Nascido no município de Jaraguá, João Moreira Damasceno teve uma vida longa, produtiva e cheia de histórias para contar. Patriarca de uma família com 14 filhos e centenas de netos, bisnetos e tataranetos, ele foi um dos últimos soldados da Revolução de 1930 e provavelmente o último que empunhou armas com a lendária revolucionária e mística Benedita Cipriano Gomes, conhecida como Santa Dica.

Cerca de 500 pessoas prestaram a última homenagem a um homem querido e admirado por parentes e amigos. Seu corpo foi sepultado na última terça-feira, no Cemitério Parque, no Setor Urias Magalhães. Seus familiares herdaram dele o gosto pelo comércio e são conhecidos pela Rede  Moreira de panificadoras, que leva o seu sobrenome a oito bairros de Goiânia.

Em 1932, aos 19 anos, João Moreira morava com os pais na Fazenda Monzondô, no município de Lagolândia, quando teve  notícias de que em São Paulo, armava-se um golpe contra o presidente Getúlio Vargas. Seus pais, eram amigos de Santa Dica e de seu esposo, Mario Mendes (que viria a ser prefeito de Pirenópolis e deputado estadual por dois mandatos). Num livro auto-biográfico, “Minha participação na Revolução de 1932”, João Moreira narra o episódio:

“Dona Dica e o senhor Mário Mendes eram moradores de Lagolândia e conhecidos do Interventor de Goiás, Pedro Ludovico Teixeira são convidados a se juntarem às tropas oficiais dos governos estaduais e federal para enfrentar este combate. Eu me senti na obrigação de participar e fui um dos voluntários para defender os direitos do governo federal. Me lembro que no dia da partida, passando por Pirenópolis, lá muitos gritavam diszendo que nós seríamos bucha de canhão, ficamos calados e partimos para Anápolis”, relatou,

João Moreira conta que os defensores da República embarcaram num vagão em Anápolis até Uberaba (MG), onde ele e uma uma tropa de goianos de Pouso Alto (Piracanjuba), se juntaram a Santa Dica, que recebeu patente de capitão e formou uma companhia de 150 homens autorizados a usarem fardas do exército e que se incorporaram ao Departamento Manoel Ravello em operações de guerra do batalhão goiano "Siqueira Campos", acantonado naquela cidade.
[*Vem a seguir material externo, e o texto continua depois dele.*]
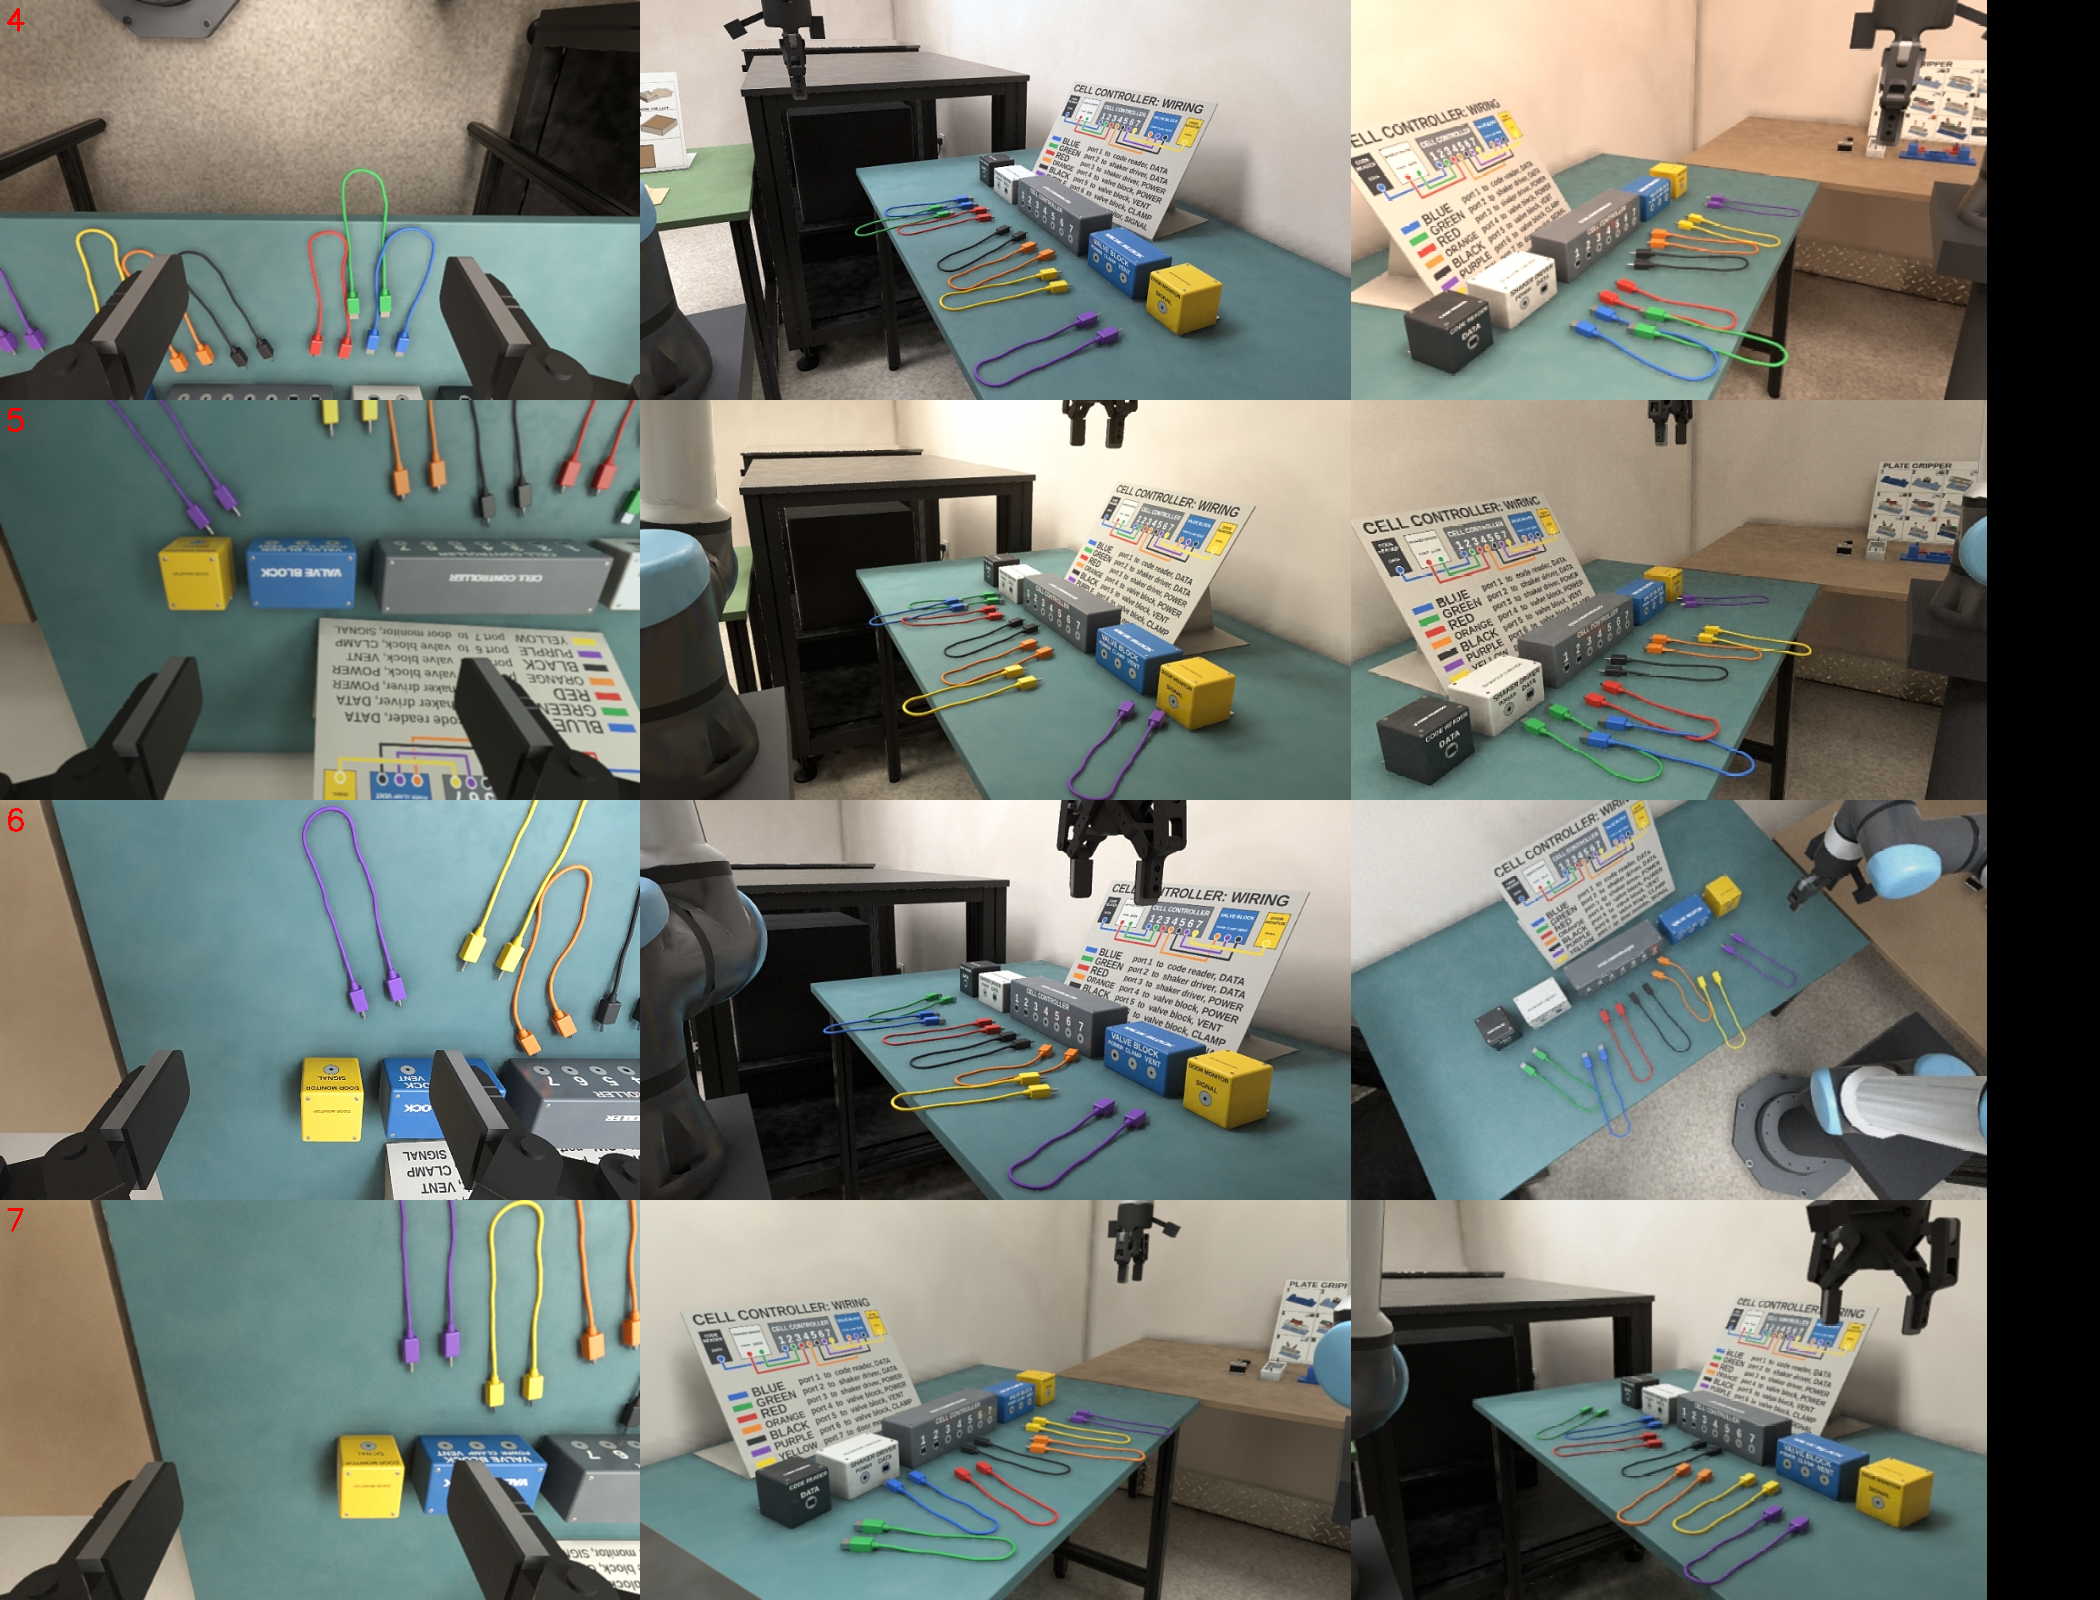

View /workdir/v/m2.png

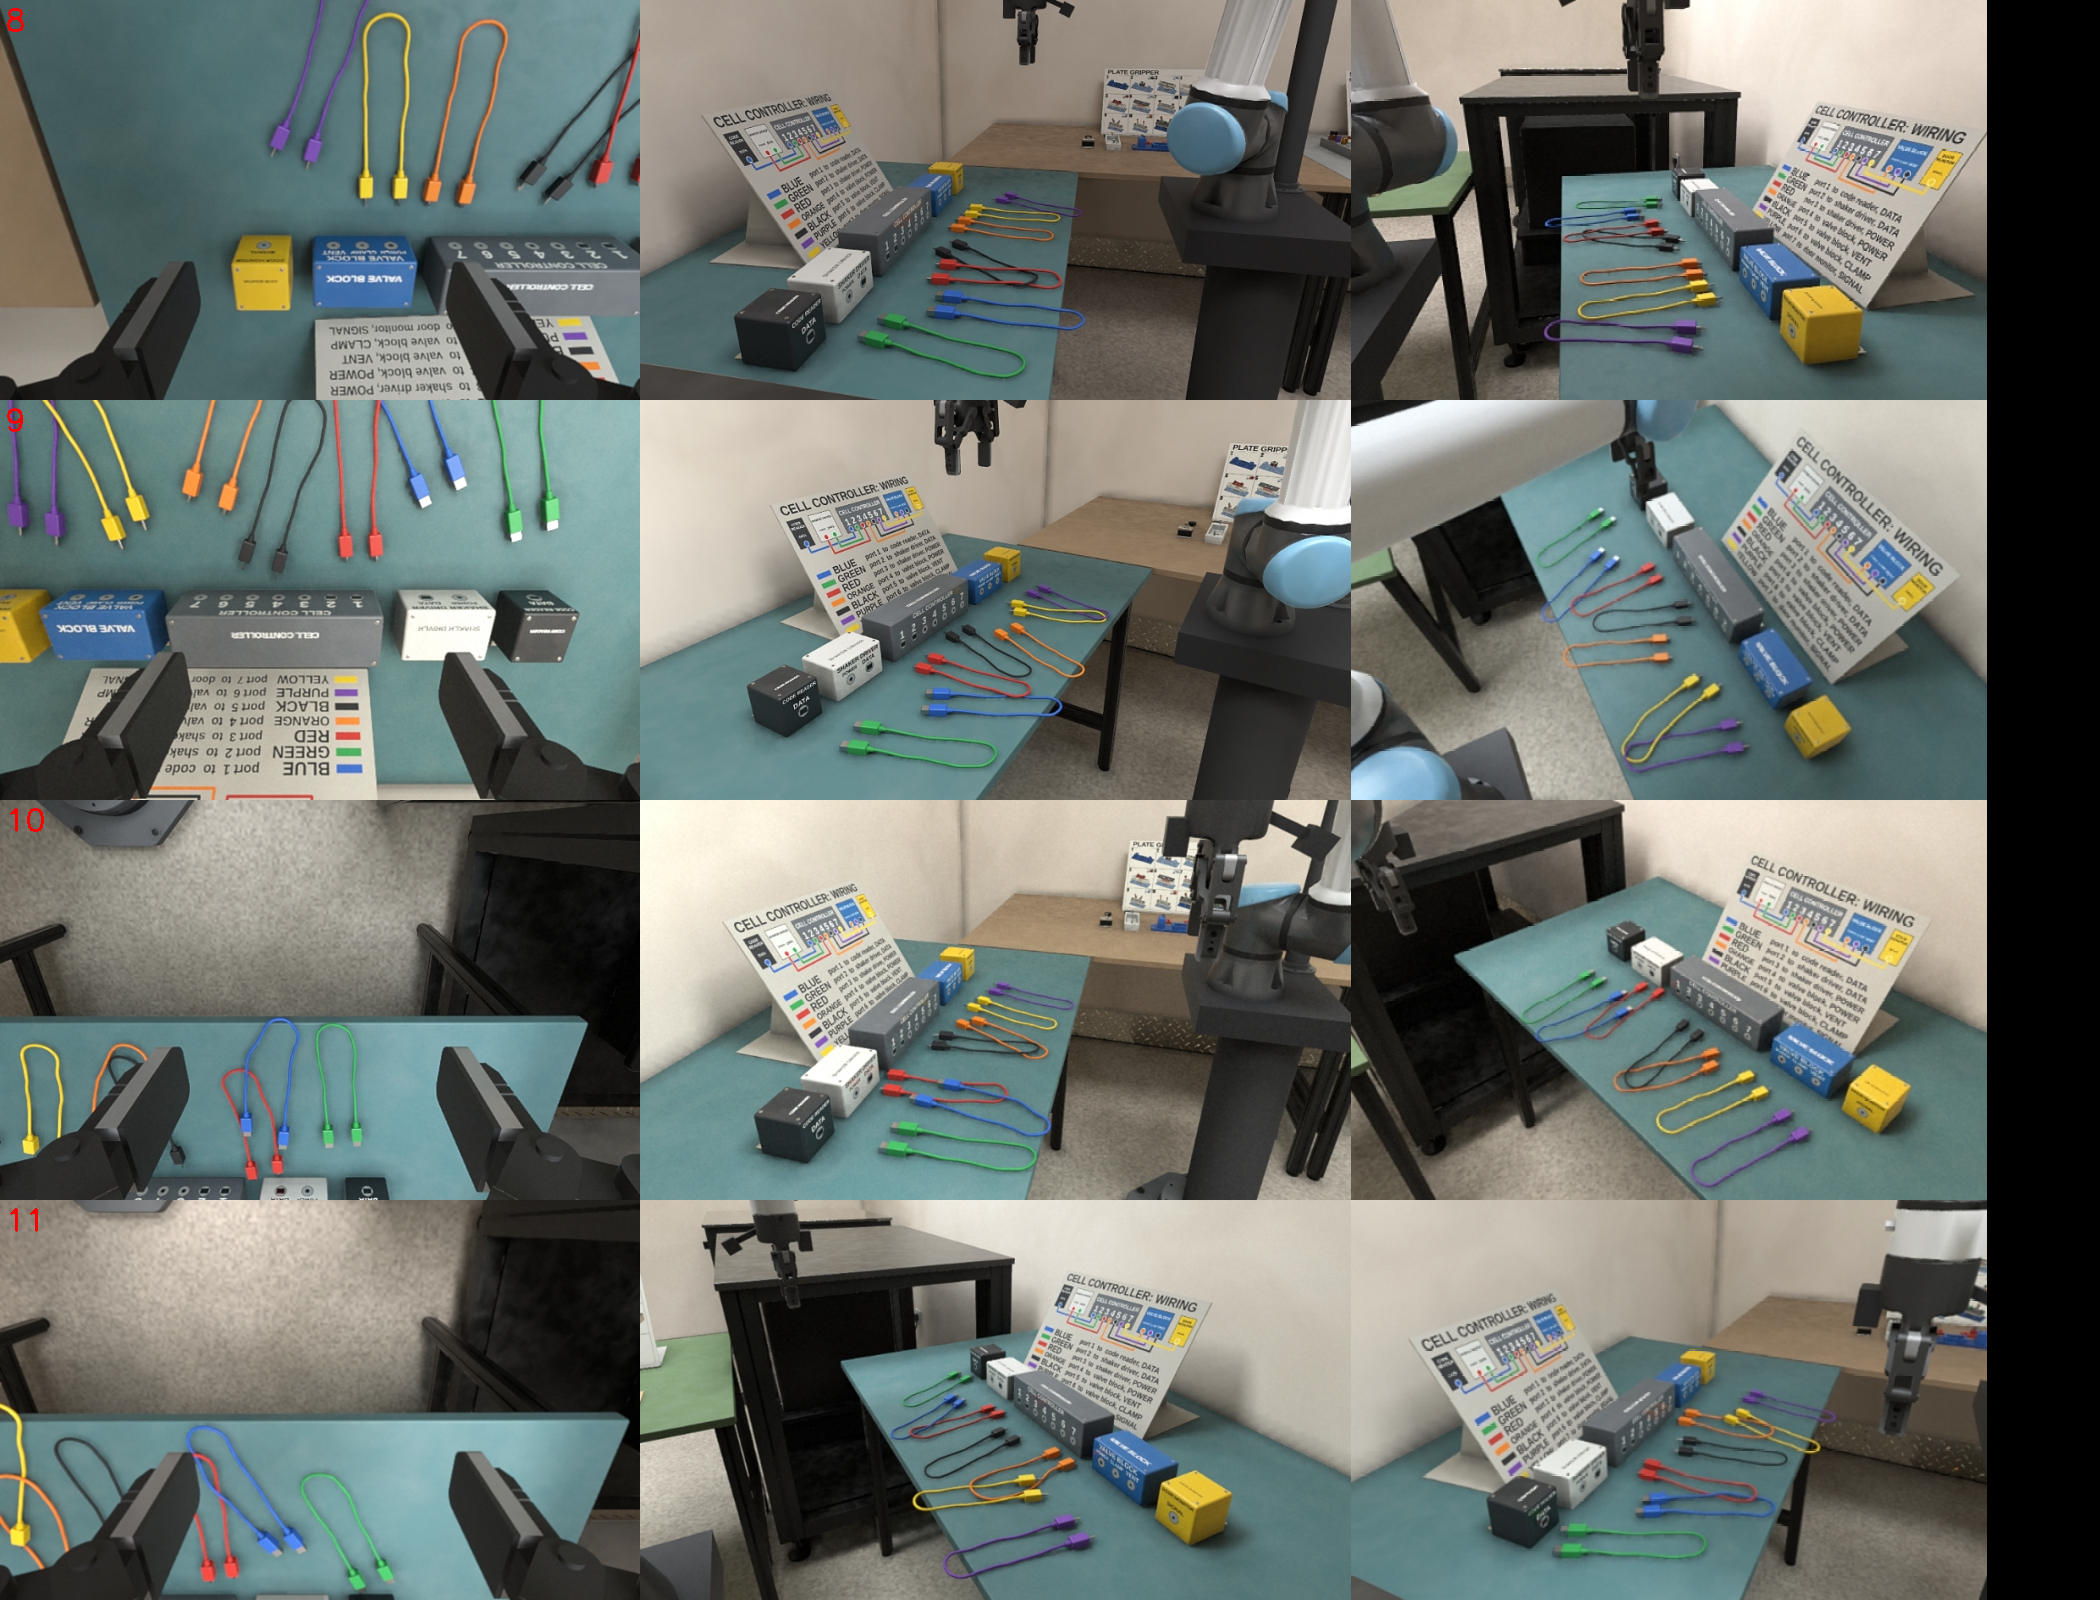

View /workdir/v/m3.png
Ficaram 30 dias no  Triângulo Mineiro fazendo treinamento de tiro com fuzil e combate corpo-a-corpo. “Chegamos a participar do desfile de 7 de setembro na cidade. Mas a vida era dura. Eramos muitos homens, passamos fome. A comida e a água no quartel eram poucas”, recorda. O grupo seguiu para Uberaba e depois para Ribeirão Preto (SP). “Como tinha certa experiência em carpintaria, juntei-me aos 30 homens escalados para engenharia, e fomos construir pequenas pontes”, detalhou.

Centenário, ele era patriarca de uma família com 14 filhos e centenas de netos, bisnetos e tataranetos

Combates sem nenhuma baixa

Pelotão dos goianos, do qual participou Moreira, sempre ia à frente dos outros e por isso correia mais riscos

João Moreira deixa relatos de que graças a fama de Santa Dica de milagreira, o pelotão dos goianos é o que sempre ia à frente dos outros e por isso correia mais riscos. “Sofremos muito, a comida era péssima e a gente dormia de qualquer jeito, mas eu sempre acreditava e confiava que nada de ruim iria acontecer a nós”, anotou.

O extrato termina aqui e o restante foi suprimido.